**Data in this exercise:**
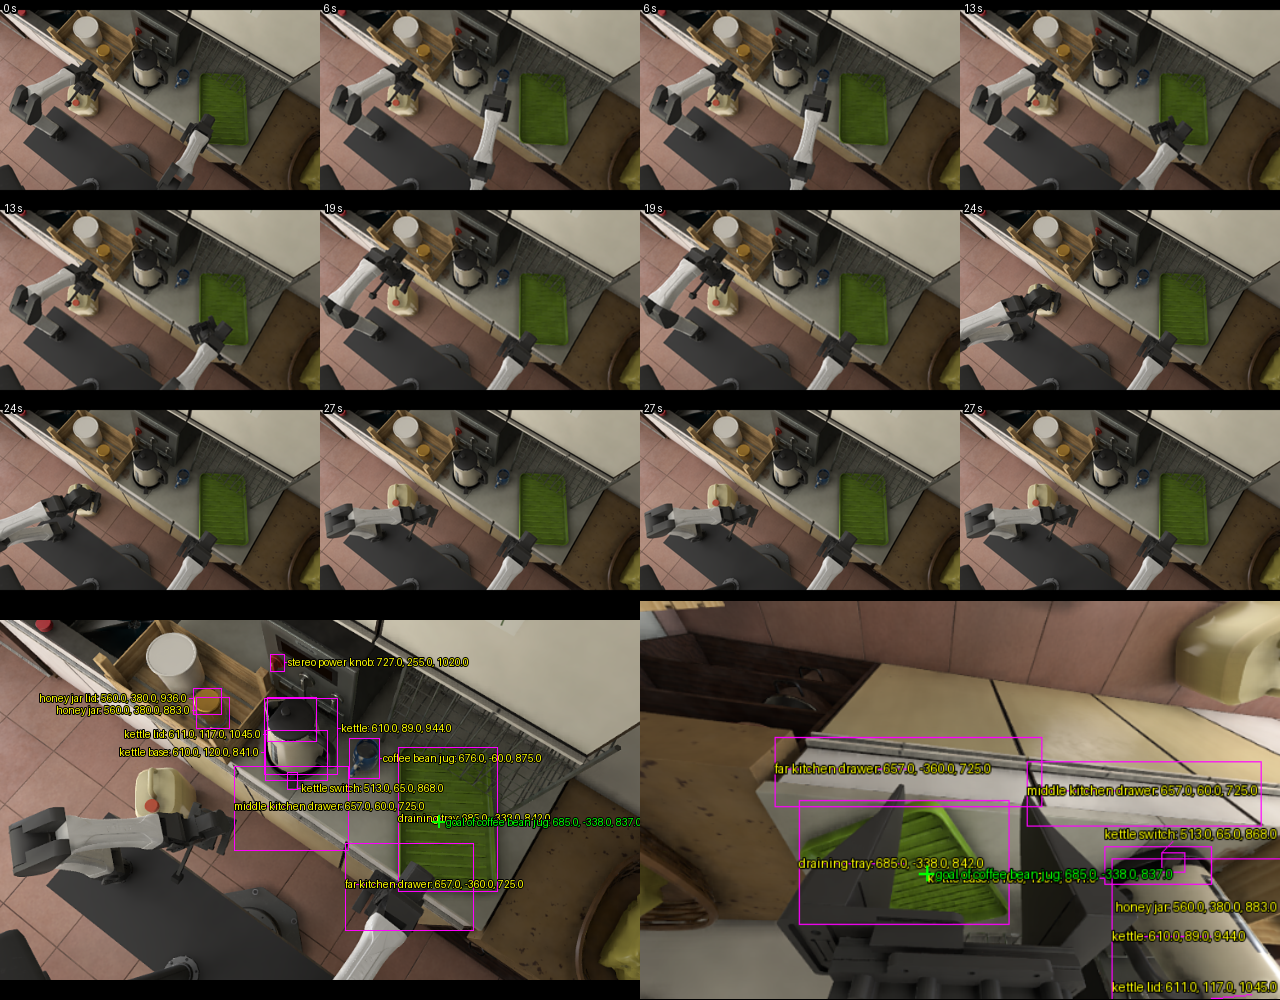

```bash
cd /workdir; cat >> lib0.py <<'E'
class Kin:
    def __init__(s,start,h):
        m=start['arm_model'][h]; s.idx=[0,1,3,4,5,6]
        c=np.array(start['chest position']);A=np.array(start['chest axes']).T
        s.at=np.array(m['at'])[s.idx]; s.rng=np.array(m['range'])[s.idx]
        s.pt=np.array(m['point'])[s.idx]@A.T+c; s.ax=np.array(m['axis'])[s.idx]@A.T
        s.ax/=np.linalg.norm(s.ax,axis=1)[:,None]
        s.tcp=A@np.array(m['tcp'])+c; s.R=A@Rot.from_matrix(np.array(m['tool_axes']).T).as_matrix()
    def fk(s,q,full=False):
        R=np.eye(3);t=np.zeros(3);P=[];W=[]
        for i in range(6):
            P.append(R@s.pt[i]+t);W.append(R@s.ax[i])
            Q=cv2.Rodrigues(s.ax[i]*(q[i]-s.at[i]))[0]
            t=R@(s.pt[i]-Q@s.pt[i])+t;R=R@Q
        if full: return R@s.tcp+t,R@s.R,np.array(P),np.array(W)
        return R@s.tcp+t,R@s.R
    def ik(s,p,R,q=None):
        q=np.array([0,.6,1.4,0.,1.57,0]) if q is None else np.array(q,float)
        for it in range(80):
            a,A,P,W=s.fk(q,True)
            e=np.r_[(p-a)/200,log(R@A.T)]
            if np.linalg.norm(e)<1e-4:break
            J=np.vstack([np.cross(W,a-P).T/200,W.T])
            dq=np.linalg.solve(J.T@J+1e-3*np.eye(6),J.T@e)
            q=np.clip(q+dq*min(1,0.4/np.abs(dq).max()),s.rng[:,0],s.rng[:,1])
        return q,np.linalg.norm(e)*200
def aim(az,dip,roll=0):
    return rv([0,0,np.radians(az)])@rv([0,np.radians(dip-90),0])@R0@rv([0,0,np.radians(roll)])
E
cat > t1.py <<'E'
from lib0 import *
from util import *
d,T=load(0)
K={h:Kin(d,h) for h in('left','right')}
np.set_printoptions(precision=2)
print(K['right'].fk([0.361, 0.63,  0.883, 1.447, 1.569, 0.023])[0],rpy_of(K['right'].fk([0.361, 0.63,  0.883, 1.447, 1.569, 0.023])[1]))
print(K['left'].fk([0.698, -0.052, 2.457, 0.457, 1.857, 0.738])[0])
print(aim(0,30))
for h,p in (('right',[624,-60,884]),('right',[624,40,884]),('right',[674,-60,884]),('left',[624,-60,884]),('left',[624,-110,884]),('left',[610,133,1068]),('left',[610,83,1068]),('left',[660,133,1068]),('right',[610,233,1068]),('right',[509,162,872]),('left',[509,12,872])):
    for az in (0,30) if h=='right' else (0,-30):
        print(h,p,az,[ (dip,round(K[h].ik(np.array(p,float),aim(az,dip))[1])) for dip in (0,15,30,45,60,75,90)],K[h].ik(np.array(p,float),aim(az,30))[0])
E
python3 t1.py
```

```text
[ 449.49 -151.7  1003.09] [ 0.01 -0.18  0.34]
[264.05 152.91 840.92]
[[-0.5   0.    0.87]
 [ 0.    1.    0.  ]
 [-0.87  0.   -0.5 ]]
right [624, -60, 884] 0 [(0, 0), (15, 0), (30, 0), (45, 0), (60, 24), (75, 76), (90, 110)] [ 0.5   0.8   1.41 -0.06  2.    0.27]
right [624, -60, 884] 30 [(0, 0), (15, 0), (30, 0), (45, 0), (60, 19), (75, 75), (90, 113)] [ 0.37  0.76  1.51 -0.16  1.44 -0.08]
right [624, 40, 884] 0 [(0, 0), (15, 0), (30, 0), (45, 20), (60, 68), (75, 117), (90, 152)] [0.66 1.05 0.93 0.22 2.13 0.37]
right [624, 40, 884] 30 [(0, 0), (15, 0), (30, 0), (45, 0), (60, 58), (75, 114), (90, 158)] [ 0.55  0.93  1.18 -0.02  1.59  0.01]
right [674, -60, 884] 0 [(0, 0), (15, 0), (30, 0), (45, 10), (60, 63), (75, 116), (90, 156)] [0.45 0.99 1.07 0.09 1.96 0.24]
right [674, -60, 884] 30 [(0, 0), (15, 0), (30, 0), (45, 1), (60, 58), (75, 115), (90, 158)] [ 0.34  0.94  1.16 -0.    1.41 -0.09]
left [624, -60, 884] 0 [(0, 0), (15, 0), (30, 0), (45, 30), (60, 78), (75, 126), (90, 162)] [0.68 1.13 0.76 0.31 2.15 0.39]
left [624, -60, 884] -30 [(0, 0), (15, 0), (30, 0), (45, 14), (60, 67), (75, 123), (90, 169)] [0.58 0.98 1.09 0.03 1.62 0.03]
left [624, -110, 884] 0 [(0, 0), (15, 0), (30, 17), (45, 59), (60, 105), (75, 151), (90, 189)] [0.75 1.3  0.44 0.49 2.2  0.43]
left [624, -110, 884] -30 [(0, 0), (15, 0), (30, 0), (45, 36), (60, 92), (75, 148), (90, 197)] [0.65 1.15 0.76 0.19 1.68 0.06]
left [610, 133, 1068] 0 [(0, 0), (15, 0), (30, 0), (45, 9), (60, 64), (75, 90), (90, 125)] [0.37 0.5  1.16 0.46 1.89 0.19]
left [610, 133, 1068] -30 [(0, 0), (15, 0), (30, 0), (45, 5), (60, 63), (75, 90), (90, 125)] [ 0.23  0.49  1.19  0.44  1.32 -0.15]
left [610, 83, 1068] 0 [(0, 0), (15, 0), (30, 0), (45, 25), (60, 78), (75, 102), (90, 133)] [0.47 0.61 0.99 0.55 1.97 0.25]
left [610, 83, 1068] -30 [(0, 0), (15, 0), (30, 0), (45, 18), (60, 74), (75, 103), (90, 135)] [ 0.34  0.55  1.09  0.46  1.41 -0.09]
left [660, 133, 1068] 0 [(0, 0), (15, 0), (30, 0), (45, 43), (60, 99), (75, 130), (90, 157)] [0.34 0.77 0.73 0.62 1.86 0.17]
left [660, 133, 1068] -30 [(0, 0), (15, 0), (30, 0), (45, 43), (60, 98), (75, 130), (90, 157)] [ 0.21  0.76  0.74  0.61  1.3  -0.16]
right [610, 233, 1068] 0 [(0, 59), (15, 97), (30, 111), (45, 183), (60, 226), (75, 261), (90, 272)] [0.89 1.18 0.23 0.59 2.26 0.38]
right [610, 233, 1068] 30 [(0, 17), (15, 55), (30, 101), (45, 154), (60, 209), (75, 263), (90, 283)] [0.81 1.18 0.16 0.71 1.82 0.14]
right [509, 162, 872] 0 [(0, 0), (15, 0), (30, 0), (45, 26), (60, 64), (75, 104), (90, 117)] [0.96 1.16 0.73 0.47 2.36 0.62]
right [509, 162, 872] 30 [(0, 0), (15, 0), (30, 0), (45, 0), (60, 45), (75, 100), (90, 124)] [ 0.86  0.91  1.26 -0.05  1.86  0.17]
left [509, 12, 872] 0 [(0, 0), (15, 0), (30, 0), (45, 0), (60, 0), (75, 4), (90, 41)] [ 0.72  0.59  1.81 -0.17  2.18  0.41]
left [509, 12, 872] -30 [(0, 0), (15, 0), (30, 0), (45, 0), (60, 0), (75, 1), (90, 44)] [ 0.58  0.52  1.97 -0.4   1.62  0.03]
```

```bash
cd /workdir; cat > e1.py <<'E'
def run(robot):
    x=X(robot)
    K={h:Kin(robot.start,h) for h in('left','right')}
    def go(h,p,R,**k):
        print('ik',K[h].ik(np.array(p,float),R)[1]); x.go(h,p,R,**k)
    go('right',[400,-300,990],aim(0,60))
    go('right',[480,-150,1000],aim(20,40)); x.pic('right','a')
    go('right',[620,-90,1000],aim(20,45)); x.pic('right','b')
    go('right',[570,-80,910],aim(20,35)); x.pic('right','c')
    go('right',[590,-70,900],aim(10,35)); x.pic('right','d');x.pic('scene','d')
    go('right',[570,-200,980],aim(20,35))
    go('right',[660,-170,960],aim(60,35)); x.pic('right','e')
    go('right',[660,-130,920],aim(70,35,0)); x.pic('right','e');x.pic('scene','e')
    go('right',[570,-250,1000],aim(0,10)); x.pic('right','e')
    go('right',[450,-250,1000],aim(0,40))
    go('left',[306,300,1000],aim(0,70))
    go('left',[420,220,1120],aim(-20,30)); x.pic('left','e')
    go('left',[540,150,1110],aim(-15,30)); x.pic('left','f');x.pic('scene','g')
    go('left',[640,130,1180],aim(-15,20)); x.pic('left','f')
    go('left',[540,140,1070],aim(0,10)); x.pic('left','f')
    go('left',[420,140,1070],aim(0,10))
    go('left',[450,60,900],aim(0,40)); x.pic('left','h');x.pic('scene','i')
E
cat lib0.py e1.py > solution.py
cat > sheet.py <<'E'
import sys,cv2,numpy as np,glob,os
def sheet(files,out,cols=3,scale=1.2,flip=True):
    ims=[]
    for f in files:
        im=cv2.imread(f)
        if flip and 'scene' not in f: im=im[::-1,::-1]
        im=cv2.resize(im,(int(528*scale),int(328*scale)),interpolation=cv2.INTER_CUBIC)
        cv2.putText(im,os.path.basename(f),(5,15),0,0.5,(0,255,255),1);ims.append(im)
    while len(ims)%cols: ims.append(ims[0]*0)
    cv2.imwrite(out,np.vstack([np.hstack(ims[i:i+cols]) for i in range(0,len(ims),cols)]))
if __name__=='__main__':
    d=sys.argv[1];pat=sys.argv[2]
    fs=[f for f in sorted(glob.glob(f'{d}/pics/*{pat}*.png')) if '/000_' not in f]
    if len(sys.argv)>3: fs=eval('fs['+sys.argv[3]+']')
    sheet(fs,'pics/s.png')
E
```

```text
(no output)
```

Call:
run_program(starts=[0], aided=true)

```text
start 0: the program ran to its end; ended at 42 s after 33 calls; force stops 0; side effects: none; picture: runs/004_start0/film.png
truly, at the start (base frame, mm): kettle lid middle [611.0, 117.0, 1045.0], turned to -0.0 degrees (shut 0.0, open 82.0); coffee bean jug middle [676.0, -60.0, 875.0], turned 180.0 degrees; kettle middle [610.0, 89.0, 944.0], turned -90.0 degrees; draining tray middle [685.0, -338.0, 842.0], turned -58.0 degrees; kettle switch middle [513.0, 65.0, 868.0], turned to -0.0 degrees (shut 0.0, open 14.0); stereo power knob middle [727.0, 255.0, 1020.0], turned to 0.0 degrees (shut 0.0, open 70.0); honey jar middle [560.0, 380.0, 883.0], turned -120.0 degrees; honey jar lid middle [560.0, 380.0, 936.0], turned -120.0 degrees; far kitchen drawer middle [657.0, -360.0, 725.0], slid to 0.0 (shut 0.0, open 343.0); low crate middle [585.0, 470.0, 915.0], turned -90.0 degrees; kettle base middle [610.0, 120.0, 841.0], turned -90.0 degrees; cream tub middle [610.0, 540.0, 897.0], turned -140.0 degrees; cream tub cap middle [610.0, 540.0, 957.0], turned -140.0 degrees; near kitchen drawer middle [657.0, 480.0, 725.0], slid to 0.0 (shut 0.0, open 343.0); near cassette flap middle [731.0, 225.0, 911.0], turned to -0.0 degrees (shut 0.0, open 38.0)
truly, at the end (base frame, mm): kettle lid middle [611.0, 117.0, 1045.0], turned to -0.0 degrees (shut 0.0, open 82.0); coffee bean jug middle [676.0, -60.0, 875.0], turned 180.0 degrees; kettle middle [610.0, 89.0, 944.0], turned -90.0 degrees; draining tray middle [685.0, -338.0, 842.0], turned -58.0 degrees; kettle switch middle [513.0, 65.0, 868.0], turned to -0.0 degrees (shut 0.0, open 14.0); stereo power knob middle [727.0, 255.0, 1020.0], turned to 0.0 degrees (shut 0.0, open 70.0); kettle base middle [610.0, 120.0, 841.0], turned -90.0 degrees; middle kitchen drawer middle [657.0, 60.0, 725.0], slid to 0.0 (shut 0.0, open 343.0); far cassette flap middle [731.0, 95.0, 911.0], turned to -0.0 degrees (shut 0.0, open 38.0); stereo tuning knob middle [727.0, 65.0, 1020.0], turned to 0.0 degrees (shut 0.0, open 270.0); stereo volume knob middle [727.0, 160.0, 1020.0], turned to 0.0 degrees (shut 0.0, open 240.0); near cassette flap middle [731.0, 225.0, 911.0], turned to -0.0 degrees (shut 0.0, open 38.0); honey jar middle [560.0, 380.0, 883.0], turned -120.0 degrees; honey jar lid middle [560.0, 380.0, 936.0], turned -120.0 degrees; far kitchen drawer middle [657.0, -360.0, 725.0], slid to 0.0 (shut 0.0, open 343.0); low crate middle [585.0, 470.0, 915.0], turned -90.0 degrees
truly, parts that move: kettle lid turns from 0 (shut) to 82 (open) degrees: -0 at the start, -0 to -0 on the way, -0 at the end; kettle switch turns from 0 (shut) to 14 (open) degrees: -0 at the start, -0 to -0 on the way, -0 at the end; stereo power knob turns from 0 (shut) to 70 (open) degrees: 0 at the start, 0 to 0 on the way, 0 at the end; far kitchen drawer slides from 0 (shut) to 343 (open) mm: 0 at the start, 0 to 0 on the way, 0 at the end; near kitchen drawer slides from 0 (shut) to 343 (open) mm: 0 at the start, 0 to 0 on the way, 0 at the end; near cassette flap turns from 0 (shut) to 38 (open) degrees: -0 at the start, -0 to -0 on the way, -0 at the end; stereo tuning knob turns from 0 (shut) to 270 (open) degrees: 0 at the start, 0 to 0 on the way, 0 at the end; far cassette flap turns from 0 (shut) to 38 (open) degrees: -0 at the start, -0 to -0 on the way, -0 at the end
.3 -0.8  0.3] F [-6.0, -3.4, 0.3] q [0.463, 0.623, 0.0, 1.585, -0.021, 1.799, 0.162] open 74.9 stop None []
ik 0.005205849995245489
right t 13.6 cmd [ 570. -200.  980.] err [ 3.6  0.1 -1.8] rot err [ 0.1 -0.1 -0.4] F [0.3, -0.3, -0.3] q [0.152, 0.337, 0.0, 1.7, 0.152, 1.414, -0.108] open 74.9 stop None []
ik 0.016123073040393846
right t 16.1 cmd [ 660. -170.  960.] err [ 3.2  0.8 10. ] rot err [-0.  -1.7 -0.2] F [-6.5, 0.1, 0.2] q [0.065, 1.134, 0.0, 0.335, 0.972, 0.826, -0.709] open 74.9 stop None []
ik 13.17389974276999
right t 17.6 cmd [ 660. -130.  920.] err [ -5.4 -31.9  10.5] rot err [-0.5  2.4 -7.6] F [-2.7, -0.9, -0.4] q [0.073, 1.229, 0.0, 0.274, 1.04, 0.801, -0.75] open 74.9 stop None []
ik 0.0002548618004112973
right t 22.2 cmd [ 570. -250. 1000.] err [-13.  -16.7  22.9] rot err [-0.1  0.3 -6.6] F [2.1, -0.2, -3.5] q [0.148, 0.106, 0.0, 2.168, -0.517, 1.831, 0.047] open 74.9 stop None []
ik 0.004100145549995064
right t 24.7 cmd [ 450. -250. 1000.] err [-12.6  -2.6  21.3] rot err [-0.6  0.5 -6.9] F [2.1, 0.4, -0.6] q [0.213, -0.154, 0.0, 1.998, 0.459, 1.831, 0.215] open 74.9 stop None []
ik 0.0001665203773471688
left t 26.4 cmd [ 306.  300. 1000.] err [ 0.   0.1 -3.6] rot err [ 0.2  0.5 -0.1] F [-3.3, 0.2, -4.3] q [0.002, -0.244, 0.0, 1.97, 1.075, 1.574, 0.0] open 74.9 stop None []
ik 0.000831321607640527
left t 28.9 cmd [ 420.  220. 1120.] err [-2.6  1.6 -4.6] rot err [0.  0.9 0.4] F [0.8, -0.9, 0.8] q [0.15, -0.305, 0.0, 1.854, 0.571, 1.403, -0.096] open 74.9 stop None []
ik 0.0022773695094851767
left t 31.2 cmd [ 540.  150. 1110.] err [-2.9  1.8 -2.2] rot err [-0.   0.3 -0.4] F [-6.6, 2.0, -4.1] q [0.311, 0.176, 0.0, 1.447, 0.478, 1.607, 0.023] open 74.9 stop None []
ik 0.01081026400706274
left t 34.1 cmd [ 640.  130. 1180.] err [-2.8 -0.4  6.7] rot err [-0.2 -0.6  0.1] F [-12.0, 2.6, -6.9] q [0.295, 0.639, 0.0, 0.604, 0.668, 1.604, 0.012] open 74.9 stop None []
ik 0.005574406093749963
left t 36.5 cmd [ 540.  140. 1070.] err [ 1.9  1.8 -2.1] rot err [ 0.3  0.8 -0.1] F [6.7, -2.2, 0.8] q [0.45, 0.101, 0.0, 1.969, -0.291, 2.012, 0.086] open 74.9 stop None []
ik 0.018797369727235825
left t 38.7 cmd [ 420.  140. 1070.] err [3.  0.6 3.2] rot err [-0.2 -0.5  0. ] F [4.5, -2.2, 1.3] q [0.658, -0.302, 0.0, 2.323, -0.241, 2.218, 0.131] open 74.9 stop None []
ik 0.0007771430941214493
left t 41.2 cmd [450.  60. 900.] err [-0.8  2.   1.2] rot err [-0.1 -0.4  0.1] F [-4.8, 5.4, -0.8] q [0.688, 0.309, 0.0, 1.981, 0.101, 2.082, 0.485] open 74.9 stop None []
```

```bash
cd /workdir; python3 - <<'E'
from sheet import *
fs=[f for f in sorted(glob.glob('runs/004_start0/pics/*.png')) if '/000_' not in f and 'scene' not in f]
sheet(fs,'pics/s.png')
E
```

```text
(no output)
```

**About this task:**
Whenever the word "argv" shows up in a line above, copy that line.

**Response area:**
    d=sys.argv[1];pat=sys.argv[2]
    if len(sys.argv)>3: fs=eval('fs['+sys.argv[3]+']')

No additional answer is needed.